Today, when the data volume increases daily, the server is often faced with insufficient partition space for normal use. If you still use the traditional partitioning method, add a new hard disk, then, split and format the original data, copy the original data, and then unmount the original partition and re-mount the new partition. Ah! Busy! If it is the second split, it will give too much capacity! A lot of disk capacity is wasted! What should you do when you want to narrow down the partition? The emergence of LVM is precisely to solve these problems...

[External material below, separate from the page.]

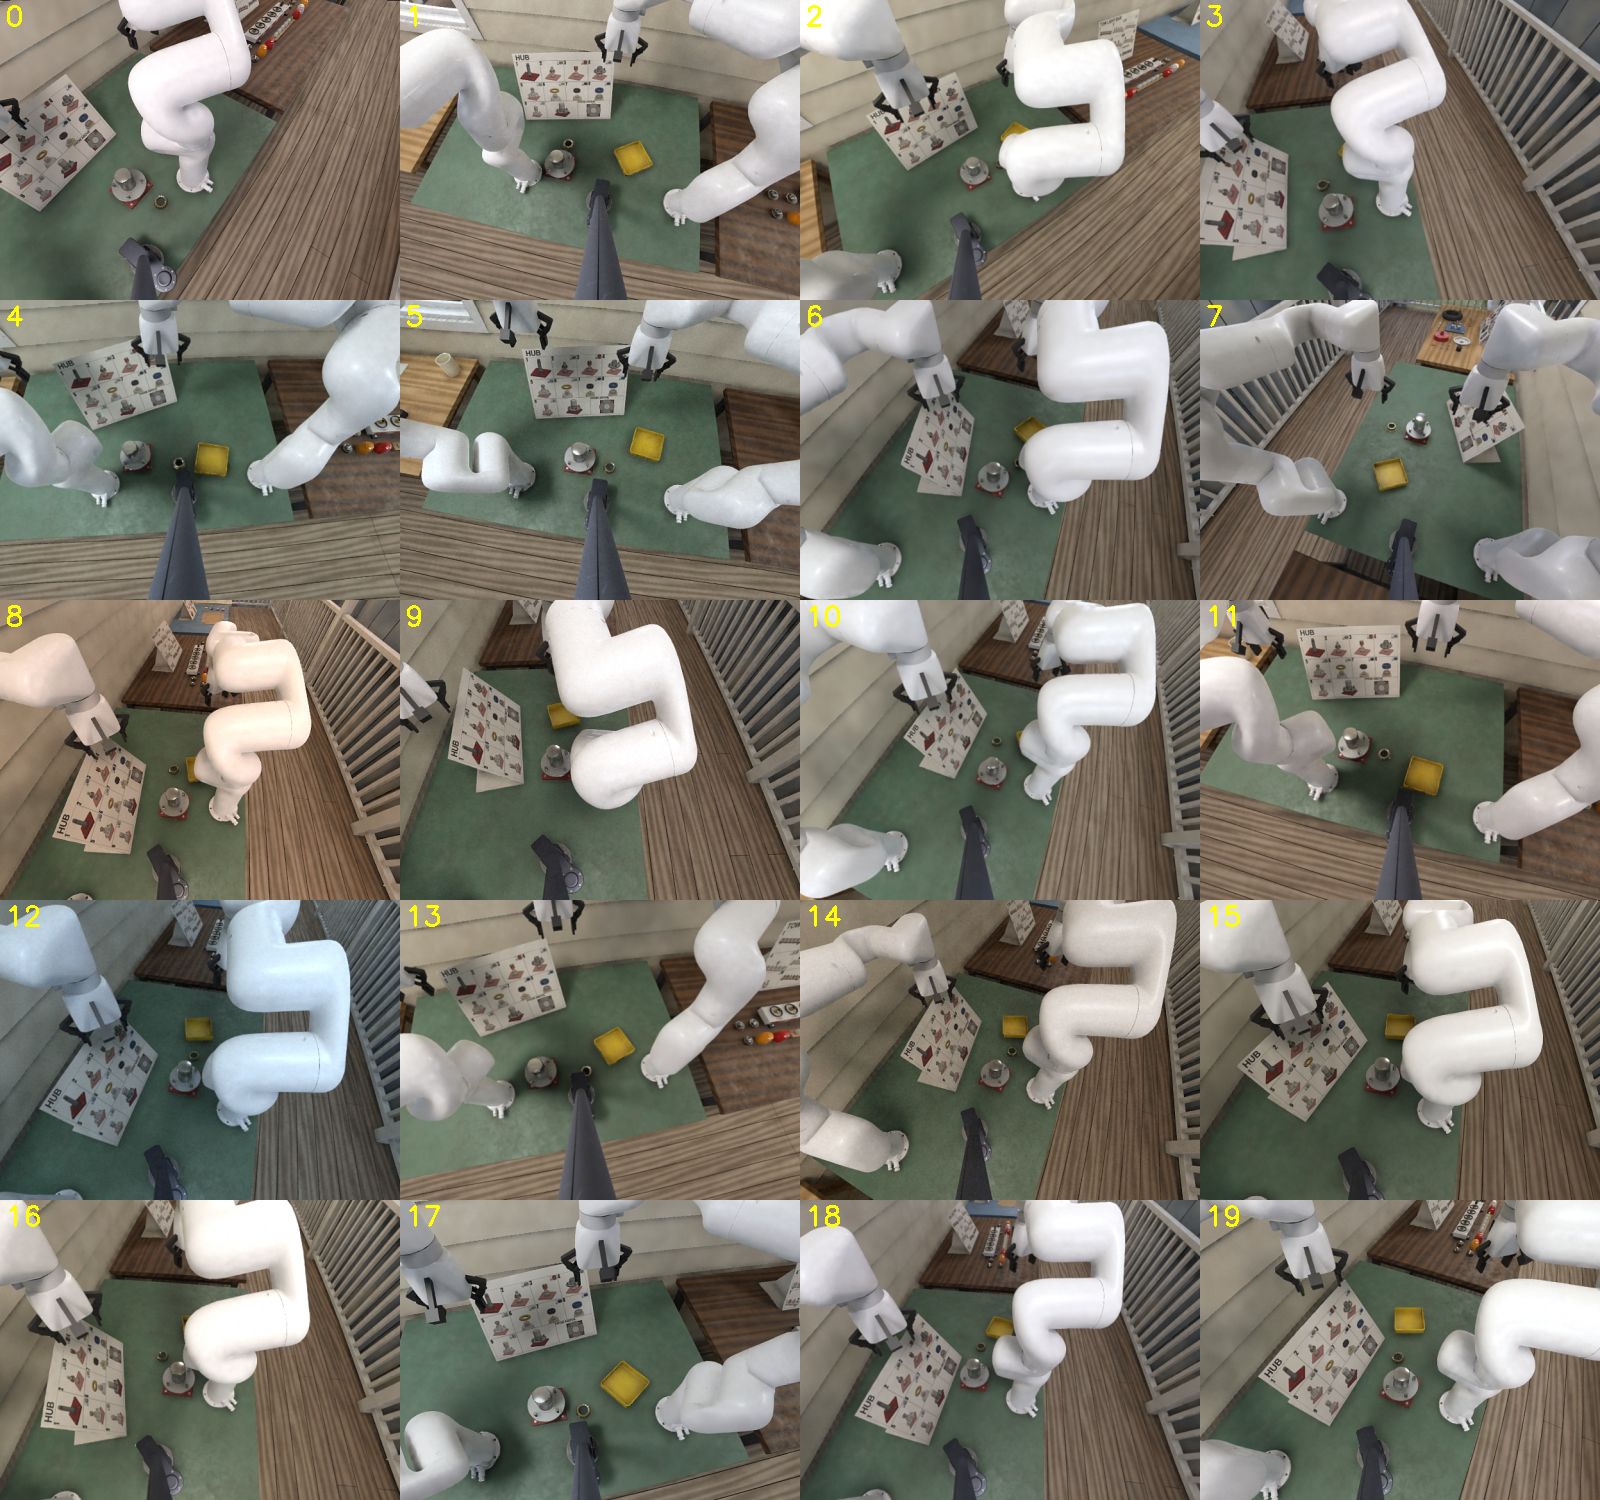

LVM (full name: logical volume manager Chinese name: logical volume manager), also translated into logical File Manager, logical Sector Manager, Logical Disk Manager, it is the core logical volume management function of Linux. It creates a logic layer on top of the hard disk partition to facilitate system management of the hard disk partition system. First developed by IBM and implemented on the AIX system, the OS/2 Operating System and HP-UX also support this feature. In 1998, Heinz mauelshagen made the first Linux version of logical volume manager according to the logical volume manager on the HP-UX.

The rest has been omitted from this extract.